Michael Tanner

Bell canto

But the conductor’s light, fleet way with the music at least allowed this element to proceed in an attractive way

Cursed, or perhaps blessed, with almost no visual memory at all, I had almost completely forgotten what the Royal Opera’s current Tannhäuser, directed by Tim Albery and with set designs by Michael Levine, looks like. Or perhaps it was the natural tendency to repress the memory of unpleasant experiences. Wanting to enjoy the Overture, I closed my eyes until the moment the Venusberg ballet that Wagner composed for the doomed Paris version in 1861 began. However many hundreds of times I hear that Overture, with its wind chorale and weary strings, I still hang on every bar.

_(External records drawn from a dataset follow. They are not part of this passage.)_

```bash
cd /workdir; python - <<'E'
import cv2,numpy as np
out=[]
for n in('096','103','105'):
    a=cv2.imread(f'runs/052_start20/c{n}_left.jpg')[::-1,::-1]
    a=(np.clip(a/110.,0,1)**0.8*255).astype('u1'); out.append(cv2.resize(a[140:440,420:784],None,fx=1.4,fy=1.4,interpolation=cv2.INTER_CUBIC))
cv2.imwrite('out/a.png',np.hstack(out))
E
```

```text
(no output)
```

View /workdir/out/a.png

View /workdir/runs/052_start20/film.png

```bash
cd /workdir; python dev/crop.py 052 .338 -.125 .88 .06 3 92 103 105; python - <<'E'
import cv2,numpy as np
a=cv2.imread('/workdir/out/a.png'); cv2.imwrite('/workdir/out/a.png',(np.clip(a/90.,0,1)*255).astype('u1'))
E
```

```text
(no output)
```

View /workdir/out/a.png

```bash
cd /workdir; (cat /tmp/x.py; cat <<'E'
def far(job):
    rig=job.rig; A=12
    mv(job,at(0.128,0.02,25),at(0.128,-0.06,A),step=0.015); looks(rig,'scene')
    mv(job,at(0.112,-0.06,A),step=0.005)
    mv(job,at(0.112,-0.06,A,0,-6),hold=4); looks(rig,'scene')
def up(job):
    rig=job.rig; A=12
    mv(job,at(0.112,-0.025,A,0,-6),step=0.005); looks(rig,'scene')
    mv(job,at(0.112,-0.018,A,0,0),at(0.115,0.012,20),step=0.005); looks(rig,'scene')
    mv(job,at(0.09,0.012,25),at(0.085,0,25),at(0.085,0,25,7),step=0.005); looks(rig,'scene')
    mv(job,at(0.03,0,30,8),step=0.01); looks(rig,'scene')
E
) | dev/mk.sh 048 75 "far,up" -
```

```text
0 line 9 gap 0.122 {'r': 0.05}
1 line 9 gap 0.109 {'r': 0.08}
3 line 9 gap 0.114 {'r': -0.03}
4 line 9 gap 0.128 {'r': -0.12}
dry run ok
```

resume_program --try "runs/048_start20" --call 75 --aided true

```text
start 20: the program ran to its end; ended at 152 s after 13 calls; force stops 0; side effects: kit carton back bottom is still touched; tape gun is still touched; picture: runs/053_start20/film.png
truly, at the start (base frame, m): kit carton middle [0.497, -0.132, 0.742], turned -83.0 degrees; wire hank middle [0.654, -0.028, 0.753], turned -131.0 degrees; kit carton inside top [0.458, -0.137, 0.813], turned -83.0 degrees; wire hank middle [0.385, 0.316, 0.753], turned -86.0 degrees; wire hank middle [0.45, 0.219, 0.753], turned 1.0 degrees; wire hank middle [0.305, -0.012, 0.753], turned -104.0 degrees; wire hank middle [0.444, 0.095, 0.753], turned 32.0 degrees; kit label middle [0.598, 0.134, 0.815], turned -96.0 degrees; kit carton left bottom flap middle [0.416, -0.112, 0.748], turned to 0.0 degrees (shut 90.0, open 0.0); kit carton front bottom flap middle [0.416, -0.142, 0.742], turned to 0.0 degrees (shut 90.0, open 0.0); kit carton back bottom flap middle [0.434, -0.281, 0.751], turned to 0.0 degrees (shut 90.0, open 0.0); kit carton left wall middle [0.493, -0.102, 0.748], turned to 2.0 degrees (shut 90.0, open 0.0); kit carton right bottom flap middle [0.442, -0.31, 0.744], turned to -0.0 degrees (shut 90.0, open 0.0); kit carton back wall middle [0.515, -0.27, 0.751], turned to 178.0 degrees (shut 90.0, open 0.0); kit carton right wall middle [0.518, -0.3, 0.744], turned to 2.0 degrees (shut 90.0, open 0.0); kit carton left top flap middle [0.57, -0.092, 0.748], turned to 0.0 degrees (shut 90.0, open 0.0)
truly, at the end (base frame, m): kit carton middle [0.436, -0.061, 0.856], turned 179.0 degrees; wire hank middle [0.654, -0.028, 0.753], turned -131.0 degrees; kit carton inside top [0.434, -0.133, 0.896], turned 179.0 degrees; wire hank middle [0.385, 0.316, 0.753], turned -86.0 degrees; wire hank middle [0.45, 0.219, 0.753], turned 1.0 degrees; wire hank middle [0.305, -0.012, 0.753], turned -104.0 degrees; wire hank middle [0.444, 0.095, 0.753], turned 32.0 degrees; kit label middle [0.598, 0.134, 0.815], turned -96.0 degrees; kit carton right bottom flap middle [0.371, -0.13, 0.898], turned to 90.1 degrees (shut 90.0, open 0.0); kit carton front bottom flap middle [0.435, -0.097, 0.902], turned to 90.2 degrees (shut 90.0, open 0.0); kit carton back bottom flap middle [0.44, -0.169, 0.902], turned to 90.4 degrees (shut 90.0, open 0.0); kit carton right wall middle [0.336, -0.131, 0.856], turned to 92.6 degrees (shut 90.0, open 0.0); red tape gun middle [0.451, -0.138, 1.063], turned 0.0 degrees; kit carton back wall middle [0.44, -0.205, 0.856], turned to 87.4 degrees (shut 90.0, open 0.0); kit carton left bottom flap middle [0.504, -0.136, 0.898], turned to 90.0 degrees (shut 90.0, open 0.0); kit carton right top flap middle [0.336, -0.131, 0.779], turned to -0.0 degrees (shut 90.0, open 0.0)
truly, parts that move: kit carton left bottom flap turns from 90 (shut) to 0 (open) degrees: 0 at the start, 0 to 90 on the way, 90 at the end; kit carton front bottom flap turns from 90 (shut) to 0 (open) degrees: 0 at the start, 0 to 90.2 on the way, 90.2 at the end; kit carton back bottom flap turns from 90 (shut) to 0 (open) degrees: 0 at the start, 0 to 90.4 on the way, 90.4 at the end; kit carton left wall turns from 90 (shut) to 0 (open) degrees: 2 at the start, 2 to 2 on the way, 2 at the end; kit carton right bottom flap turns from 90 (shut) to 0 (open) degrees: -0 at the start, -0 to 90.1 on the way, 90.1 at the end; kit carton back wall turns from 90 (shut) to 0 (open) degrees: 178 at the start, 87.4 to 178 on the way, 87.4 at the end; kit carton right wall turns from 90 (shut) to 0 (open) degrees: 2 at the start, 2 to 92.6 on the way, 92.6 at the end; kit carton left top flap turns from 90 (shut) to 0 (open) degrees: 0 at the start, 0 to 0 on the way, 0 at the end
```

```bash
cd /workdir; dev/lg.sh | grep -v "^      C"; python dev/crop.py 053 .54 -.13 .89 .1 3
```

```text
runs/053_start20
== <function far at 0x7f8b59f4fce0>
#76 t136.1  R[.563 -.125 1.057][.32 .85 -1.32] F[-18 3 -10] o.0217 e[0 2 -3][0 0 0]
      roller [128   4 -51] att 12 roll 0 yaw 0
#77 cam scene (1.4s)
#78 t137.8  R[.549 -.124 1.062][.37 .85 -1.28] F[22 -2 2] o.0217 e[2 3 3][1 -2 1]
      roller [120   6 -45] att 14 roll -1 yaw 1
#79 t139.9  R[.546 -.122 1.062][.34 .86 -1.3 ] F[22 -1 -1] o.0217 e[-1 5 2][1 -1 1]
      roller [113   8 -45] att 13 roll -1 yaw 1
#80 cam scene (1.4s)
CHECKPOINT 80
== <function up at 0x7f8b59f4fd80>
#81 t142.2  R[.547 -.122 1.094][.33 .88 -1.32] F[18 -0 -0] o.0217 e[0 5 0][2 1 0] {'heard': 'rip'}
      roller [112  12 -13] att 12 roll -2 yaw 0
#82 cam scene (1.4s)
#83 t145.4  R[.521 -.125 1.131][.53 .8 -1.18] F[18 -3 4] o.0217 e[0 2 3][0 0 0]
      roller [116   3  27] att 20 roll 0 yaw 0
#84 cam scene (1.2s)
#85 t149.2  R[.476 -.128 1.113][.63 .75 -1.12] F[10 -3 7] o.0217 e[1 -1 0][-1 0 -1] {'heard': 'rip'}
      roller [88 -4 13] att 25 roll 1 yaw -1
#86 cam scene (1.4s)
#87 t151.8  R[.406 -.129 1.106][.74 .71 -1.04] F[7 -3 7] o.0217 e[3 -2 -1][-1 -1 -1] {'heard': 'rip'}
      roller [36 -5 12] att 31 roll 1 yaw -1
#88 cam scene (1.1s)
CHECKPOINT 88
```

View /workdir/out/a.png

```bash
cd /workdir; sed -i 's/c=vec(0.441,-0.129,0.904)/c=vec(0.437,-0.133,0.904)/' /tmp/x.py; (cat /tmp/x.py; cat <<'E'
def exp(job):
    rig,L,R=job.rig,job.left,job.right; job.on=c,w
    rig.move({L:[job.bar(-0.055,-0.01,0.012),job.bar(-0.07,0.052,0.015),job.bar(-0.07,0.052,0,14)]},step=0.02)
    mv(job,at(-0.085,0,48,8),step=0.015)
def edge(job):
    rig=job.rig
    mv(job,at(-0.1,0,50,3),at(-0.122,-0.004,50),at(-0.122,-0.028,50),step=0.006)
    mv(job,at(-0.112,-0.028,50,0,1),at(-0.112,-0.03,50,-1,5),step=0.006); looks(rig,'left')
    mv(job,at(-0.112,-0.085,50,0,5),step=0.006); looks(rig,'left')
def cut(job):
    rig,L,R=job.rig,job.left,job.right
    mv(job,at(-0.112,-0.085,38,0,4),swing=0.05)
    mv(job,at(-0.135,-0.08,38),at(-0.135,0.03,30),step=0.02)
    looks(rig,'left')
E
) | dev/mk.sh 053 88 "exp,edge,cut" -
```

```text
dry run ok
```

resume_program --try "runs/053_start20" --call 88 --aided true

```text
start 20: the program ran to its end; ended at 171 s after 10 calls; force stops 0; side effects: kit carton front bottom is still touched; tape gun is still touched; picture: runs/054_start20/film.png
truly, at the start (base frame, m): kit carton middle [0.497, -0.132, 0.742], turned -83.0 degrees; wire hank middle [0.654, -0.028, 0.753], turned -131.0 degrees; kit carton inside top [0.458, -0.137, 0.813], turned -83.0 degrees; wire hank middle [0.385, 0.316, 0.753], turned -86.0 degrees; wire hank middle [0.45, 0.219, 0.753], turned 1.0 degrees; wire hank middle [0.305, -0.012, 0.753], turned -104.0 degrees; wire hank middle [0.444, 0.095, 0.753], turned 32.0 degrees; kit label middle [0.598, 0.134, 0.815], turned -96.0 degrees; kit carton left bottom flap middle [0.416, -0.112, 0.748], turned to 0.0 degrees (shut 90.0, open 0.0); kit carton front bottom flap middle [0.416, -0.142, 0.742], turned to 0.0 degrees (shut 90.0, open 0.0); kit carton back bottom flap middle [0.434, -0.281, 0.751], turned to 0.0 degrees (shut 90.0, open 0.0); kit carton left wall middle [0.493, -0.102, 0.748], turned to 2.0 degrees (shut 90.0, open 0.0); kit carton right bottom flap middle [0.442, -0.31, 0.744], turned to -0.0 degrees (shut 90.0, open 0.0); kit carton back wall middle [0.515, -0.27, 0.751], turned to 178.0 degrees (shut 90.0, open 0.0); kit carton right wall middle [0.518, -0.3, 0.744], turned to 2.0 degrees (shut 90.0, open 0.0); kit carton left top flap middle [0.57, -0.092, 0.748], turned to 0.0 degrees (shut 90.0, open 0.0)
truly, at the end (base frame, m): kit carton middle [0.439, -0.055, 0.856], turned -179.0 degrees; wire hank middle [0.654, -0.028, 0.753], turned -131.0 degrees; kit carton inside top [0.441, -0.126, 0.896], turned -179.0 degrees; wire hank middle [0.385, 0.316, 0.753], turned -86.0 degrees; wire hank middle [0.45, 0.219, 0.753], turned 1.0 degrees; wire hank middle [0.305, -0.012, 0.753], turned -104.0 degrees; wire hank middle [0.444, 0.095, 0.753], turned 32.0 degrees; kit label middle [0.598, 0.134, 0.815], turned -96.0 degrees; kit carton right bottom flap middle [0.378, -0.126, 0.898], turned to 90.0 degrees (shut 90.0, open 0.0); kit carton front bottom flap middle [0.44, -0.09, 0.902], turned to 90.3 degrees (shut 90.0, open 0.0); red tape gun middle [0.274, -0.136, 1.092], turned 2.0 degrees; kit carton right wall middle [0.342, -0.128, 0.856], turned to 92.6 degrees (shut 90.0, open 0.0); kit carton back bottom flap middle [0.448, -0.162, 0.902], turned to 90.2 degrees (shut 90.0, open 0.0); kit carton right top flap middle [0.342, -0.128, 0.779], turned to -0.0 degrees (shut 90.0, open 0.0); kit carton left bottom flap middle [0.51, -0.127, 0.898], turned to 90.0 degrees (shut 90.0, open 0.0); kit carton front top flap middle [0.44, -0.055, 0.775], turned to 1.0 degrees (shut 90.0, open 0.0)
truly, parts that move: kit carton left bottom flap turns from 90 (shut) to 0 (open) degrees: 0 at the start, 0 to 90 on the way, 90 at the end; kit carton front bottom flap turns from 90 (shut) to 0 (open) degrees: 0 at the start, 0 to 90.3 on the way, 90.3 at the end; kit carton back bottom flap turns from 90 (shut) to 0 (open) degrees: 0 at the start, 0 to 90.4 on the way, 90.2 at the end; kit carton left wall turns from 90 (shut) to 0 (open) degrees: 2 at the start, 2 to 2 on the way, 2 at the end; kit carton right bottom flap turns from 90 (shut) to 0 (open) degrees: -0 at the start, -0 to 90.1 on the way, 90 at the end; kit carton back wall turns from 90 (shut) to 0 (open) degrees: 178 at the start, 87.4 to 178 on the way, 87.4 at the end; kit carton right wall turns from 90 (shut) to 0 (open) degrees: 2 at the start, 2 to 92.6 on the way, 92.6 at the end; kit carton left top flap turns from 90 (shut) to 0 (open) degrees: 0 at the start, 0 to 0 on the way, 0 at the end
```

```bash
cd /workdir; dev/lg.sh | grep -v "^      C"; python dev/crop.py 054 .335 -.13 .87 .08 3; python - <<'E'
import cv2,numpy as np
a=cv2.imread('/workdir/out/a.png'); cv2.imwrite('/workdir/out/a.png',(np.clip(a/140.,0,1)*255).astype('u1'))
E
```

It was instantly clear that Hartmut Haenchen, the conductor of this first revival, was going to be lighter and fleeter than Semyon Bychkov had been first time round. Mainly, Haenchen’s way is preferable. With Bychkov there were puzzling pauses, dragging orchestral bridge passages, general stasis. Haenchen knocked a quarter of an hour off Bychkov’s timing, with enlivening effect. On the other hand, there was unusually poor ensemble, both from the orchestra, occasionally, and the chorus, whose magnificent grand ensembles in Act II were ragged and their projection poor. You would hardly have guessed that the ensemble in Act II, when Elisabeth rushes to defend Tannhäuser, is the grandest in opera, it was so subdued, no doubt for the benefit of the soloists.

On the other hand, the scandalous Paris Venusberg music was thrilling and shocking — but what was happening onstage? Ballet dancers in singlets did forward and backward rolls, jumped up on to a long dinner table and gyrated, but without a hint of eroticism, hardly any touching, or even teasing. No wonder Tannhäuser didn’t bother to watch it. Only when it reached its long, dying, what should have been post-coital strains did he arrive in his shabby black overcoat, worn throughout, and sit bored on one of the dining-room chairs, which are so prevalent a feature of contemporary opera productions.